In den meistens Gebieten des Landes haben die Wahlen zur syrischen Volksversammlung begonnen. Suwayda und die kurdischen Gebiete sind nicht dabei. 1.570 Kandidaten kandidieren, darunter das erste Mitglied der jüdischen Gemeinde seit dem Krieg von 1967.
Die Stimmabgabe für die Wahl der Mitglieder der Volksversammlung bei den ersten Parlamentswahlen nach dem Sturz des Regimes von Baschar al-Assad hat am Morgen in den meisten syrischen Gouvernements begonnen. Die akkreditierten Wahllokale öffneten ihre Türen für die Mitglieder der Wahlorgane, um ihre Stimme gemäß den festgelegten Verfahren abzugeben.
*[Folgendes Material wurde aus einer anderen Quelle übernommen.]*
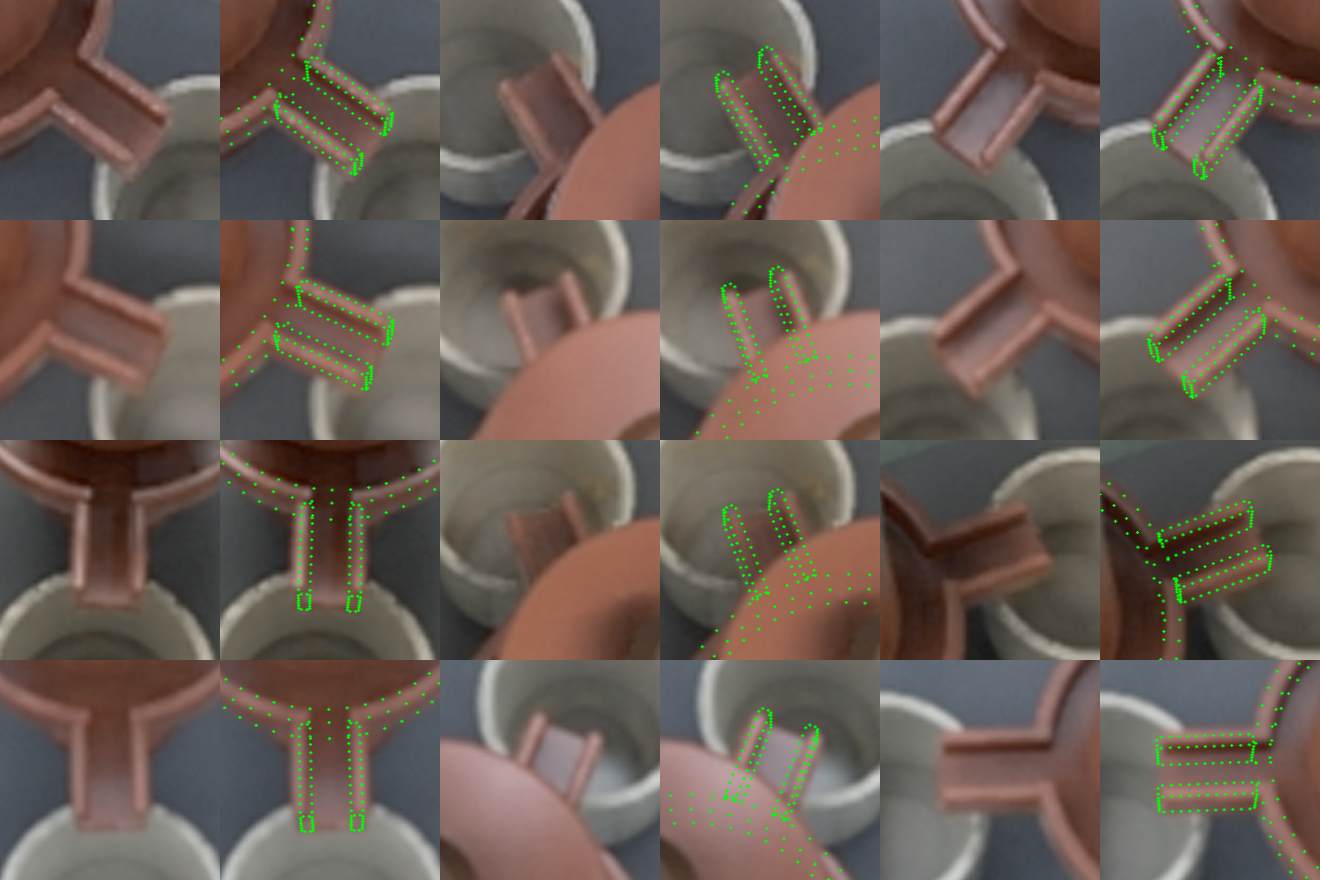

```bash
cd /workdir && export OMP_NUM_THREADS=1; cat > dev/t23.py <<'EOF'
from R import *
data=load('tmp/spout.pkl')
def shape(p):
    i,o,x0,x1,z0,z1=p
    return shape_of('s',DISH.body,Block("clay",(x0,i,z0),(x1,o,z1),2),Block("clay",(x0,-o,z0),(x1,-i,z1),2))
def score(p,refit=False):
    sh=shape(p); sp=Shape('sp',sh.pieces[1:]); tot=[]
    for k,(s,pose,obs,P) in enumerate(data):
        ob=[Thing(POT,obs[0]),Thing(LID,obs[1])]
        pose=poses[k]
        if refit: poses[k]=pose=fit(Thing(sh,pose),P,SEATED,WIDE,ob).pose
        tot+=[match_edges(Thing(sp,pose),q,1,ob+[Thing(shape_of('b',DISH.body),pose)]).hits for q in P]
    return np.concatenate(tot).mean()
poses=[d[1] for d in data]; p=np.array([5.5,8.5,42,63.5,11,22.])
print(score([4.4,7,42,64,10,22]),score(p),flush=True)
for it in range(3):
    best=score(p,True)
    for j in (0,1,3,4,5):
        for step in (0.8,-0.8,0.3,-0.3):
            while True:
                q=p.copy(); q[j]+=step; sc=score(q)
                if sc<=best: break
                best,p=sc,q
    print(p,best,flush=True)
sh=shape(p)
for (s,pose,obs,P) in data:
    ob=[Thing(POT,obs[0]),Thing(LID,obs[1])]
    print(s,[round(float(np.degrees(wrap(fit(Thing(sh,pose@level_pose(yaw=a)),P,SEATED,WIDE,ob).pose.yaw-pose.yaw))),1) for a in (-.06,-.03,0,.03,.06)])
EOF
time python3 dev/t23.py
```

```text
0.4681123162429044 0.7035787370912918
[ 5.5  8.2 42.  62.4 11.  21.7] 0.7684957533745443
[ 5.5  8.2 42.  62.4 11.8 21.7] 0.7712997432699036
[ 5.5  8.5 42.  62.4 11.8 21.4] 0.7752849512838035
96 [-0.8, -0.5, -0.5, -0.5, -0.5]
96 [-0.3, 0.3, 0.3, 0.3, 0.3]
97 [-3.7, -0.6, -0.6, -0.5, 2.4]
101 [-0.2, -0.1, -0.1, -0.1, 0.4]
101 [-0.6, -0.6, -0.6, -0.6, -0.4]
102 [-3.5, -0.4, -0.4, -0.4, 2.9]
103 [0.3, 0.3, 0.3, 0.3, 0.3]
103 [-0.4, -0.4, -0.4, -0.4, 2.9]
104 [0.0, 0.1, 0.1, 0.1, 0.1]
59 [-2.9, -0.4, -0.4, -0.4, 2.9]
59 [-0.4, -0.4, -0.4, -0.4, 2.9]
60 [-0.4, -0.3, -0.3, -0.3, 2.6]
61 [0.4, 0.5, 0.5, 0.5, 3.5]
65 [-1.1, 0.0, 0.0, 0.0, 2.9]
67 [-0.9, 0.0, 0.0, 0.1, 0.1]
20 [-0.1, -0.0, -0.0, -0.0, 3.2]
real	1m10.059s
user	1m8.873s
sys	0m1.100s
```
Das Gouvernement Sweida und die von den Syrischen Demokratischen Kräften (SDF) kontrollierten Gebiete blieben aus Sicherheitsgründen vom Wahlprozess ausgenommen, wie der Hohe Wahlausschuss (HEC) zuvor mitgeteilt hatte.
Nach Angaben eines HEC-Sprechers werden die Wahllokale zunächst um 12 Uhr mittags Ortszeit schließen, wobei die Möglichkeit besteht, die Wahlzeit bis 16 Uhr zu verlängern, falls nicht alle Mitglieder der Wahlorgane ihre Stimmen abgegeben haben.
Vorläufige Wahlergebnisse werden noch am selben Tag bekannt gegeben, sobald die Auszählung und Prüfung abgeschlossen ist.
Die neue Volksversammlung wird nach einem vom syrischen Übergangspräsidenten Ahmad al-Sharaa am 20. August erlassenen vorläufigen Wahlsystem gewählt und besteht aus 210 Mitgliedern.
Nach dem genehmigten System werden zwei Drittel der Mitglieder (140 Mitglieder) von Wahlgremien gewählt, die sich aus 6.000 Wählern aus verschiedenen syrischen Provinzen zusammensetzen, während der Übergangspräsident das verbleibende Drittel (70 Mitglieder) ernennt. Al-Sharaa ernannte auch den Ausschuss zur Genehmigung der Bewerbungen, der 1.570 Kandidaten zuließ.
Der Leiter des Hohen Wahlausschusses, Mohammad Taha al-Ahmad, erklärte, dass der Anteil der Frauen unter den Kandidaten 14 Prozent erreicht habe, wobei dieser Prozentsatz in den einzelnen Provinzen deutlich unterschiedlich sei.
Politik für die nächsten drei Jahre
Nach dem vorläufigen Wahlsystem wird die neue Volksversammlung für eine dreijährige Übergangszeit eingesetzt, an deren Ende die Verabschiedung einer neuen Verfassung stehen soll.
Die Behörden begründen ihre Entscheidung mit dem "Mangel an zuverlässigen Bevölkerungsdaten nach der kriegsbedingten Vertreibung von Millionen Syrern", obwohl diese Rechtfertigung nach Ansicht einiger Kritiker die Glaubwürdigkeit des gesamten Prozesses nicht schmälert.
In den vergangenen Tagen zogen sich Mitglieder des Wahlgremiums in Quneitra und ein Kandidat aus Homs angesichts der Sicherheitsvorfälle in der Region Wadi al-Nasara westlich von Homs zurück, nachdem drei junge christliche Männer von maskierten Männern getötet worden waren. Ein alawitischer Kandidat für die Provinz Tartous wurde zudem getötet.
Syrisch-amerikanischer Rabbiner unter den Kandidaten
In einer auf ihrem Telegramm-Kanal veröffentlichten Erklärung verurteilte die HEC das Verbrechen als "ein Attentat von Kriminellen aus den Überresten des alten Regimes", sagte, Haider Schahin sei "auf dem Weg des politischen Kampfes für den Aufbau eines neuen Syriens gestorben", und forderte das Innenministerium auf, "die Kriminellen aufzuspüren und vor Gericht zu stellen".
Bei den Wahlen kandidierte zum ersten Mal seit 1967 ein Mitglied der jüdischen Gemeinde in Syrien: Der syrisch-amerikanische Rabbiner Henry Yosef Hamra gab offiziell seine Kandidatur für die Volksversammlung im Bezirk Damaskus bekannt.
Auf Fotos, die in den Gassen der Altstadt und des jüdischen Viertels von Damaskus aufgehängt wurden, erläuterte er sein Wahlprogramm unter dem Motto "Für ein wohlhabendes, tolerantes und gerechtes Syrien" und betonte sein Engagement für ein geeintes Syrien, das sich von al-Hasakeh bis Sweida, von Daraa bis Latakia und von Damaskus bis Aleppo erstreckt, wie er es ausdrückte.